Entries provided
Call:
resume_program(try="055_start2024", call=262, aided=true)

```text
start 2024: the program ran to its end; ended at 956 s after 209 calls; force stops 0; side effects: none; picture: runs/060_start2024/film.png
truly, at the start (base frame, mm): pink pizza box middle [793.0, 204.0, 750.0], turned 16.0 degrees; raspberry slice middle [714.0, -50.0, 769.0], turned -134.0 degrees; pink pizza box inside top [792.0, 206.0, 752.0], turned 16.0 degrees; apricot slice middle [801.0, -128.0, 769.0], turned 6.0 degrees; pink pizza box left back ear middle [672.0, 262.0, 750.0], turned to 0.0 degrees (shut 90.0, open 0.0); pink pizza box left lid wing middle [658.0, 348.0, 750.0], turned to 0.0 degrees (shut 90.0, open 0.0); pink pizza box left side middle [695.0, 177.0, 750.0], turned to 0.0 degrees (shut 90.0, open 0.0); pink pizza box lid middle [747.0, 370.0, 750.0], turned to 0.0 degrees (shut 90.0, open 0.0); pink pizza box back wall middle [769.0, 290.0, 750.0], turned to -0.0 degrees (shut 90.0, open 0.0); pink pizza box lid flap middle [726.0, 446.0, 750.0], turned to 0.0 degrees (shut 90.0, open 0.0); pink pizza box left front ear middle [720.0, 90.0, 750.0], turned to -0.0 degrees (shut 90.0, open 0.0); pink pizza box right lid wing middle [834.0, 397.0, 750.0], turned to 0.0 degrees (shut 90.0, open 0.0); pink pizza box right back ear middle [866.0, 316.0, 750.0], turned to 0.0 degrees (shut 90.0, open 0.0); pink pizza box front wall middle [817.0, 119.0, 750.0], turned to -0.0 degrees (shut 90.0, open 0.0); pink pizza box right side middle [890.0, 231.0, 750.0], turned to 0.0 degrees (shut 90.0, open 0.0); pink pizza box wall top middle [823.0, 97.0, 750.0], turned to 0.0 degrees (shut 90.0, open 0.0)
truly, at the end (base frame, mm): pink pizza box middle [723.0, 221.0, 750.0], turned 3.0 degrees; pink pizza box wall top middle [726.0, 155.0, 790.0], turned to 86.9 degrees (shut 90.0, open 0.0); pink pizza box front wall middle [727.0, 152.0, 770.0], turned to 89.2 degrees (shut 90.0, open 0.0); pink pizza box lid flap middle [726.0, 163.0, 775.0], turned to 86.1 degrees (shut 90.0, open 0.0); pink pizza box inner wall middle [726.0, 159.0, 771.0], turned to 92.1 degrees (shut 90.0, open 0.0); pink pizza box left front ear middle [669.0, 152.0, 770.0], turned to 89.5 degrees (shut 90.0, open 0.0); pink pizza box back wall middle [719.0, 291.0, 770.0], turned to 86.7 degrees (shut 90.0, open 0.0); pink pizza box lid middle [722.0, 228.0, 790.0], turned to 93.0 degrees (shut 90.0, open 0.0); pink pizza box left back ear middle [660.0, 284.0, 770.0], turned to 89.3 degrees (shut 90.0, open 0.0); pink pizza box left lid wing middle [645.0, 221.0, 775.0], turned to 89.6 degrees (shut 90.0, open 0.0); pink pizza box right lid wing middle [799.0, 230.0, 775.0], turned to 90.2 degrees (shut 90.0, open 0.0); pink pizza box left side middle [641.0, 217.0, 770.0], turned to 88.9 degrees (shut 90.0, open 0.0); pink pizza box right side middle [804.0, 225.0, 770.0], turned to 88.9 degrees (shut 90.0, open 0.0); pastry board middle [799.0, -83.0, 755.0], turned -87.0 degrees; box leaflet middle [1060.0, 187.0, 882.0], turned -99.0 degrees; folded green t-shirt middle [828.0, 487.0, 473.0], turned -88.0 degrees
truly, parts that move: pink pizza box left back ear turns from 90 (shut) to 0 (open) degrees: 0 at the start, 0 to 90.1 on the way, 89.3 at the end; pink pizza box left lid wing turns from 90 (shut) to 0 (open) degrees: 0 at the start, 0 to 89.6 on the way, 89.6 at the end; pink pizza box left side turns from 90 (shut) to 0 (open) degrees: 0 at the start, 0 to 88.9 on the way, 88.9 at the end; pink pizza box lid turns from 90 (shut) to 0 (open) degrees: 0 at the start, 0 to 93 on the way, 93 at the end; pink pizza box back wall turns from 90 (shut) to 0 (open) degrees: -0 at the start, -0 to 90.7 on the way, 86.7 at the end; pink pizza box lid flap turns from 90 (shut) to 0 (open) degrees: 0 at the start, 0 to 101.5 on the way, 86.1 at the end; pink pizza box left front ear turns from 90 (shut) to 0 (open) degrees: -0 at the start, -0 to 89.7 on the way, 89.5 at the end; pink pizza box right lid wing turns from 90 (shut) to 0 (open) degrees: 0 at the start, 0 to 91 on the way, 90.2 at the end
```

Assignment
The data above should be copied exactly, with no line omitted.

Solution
Call:
resume_program(try="055_start2024", call=262, aided=true)

```text
start 2024: the program ran to its end; ended at 956 s after 209 calls; force stops 0; side effects: none; picture: runs/060_start2024/film.png
truly, at the start (base frame, mm): pink pizza box middle [793.0, 204.0, 750.0], turned 16.0 degrees; raspberry slice middle [714.0, -50.0, 769.0], turned -134.0 degrees; pink pizza box inside top [792.0, 206.0, 752.0], turned 16.0 degrees; apricot slice middle [801.0, -128.0, 769.0], turned 6.0 degrees; pink pizza box left back ear middle [672.0, 262.0, 750.0], turned to 0.0 degrees (shut 90.0, open 0.0); pink pizza box left lid wing middle [658.0, 348.0, 750.0], turned to 0.0 degrees (shut 90.0, open 0.0); pink pizza box left side middle [695.0, 177.0, 750.0], turned to 0.0 degrees (shut 90.0, open 0.0); pink pizza box lid middle [747.0, 370.0, 750.0], turned to 0.0 degrees (shut 90.0, open 0.0); pink pizza box back wall middle [769.0, 290.0, 750.0], turned to -0.0 degrees (shut 90.0, open 0.0); pink pizza box lid flap middle [726.0, 446.0, 750.0], turned to 0.0 degrees (shut 90.0, open 0.0); pink pizza box left front ear middle [720.0, 90.0, 750.0], turned to -0.0 degrees (shut 90.0, open 0.0); pink pizza box right lid wing middle [834.0, 397.0, 750.0], turned to 0.0 degrees (shut 90.0, open 0.0); pink pizza box right back ear middle [866.0, 316.0, 750.0], turned to 0.0 degrees (shut 90.0, open 0.0); pink pizza box front wall middle [817.0, 119.0, 750.0], turned to -0.0 degrees (shut 90.0, open 0.0); pink pizza box right side middle [890.0, 231.0, 750.0], turned to 0.0 degrees (shut 90.0, open 0.0); pink pizza box wall top middle [823.0, 97.0, 750.0], turned to 0.0 degrees (shut 90.0, open 0.0)
truly, at the end (base frame, mm): pink pizza box middle [723.0, 221.0, 750.0], turned 3.0 degrees; pink pizza box wall top middle [726.0, 155.0, 790.0], turned to 86.9 degrees (shut 90.0, open 0.0); pink pizza box front wall middle [727.0, 152.0, 770.0], turned to 89.2 degrees (shut 90.0, open 0.0); pink pizza box lid flap middle [726.0, 163.0, 775.0], turned to 86.1 degrees (shut 90.0, open 0.0); pink pizza box inner wall middle [726.0, 159.0, 771.0], turned to 92.1 degrees (shut 90.0, open 0.0); pink pizza box left front ear middle [669.0, 152.0, 770.0], turned to 89.5 degrees (shut 90.0, open 0.0); pink pizza box back wall middle [719.0, 291.0, 770.0], turned to 86.7 degrees (shut 90.0, open 0.0); pink pizza box lid middle [722.0, 228.0, 790.0], turned to 93.0 degrees (shut 90.0, open 0.0); pink pizza box left back ear middle [660.0, 284.0, 770.0], turned to 89.3 degrees (shut 90.0, open 0.0); pink pizza box left lid wing middle [645.0, 221.0, 775.0], turned to 89.6 degrees (shut 90.0, open 0.0); pink pizza box right lid wing middle [799.0, 230.0, 775.0], turned to 90.2 degrees (shut 90.0, open 0.0); pink pizza box left side middle [641.0, 217.0, 770.0], turned to 88.9 degrees (shut 90.0, open 0.0); pink pizza box right side middle [804.0, 225.0, 770.0], turned to 88.9 degrees (shut 90.0, open 0.0); pastry board middle [799.0, -83.0, 755.0], turned -87.0 degrees; box leaflet middle [1060.0, 187.0, 882.0], turned -99.0 degrees; folded green t-shirt middle [828.0, 487.0, 473.0], turned -88.0 degrees
truly, parts that move: pink pizza box left back ear turns from 90 (shut) to 0 (open) degrees: 0 at the start, 0 to 90.1 on the way, 89.3 at the end; pink pizza box left lid wing turns from 90 (shut) to 0 (open) degrees: 0 at the start, 0 to 89.6 on the way, 89.6 at the end; pink pizza box left side turns from 90 (shut) to 0 (open) degrees: 0 at the start, 0 to 88.9 on the way, 88.9 at the end; pink pizza box lid turns from 90 (shut) to 0 (open) degrees: 0 at the start, 0 to 93 on the way, 93 at the end; pink pizza box back wall turns from 90 (shut) to 0 (open) degrees: -0 at the start, -0 to 90.7 on the way, 86.7 at the end; pink pizza box lid flap turns from 90 (shut) to 0 (open) degrees: 0 at the start, 0 to 101.5 on the way, 86.1 at the end; pink pizza box left front ear turns from 90 (shut) to 0 (open) degrees: -0 at the start, -0 to 89.7 on the way, 89.5 at the end; pink pizza box right lid wing turns from 90 (shut) to 0 (open) degrees: 0 at the start, 0 to 91 on the way, 90.2 at the end
```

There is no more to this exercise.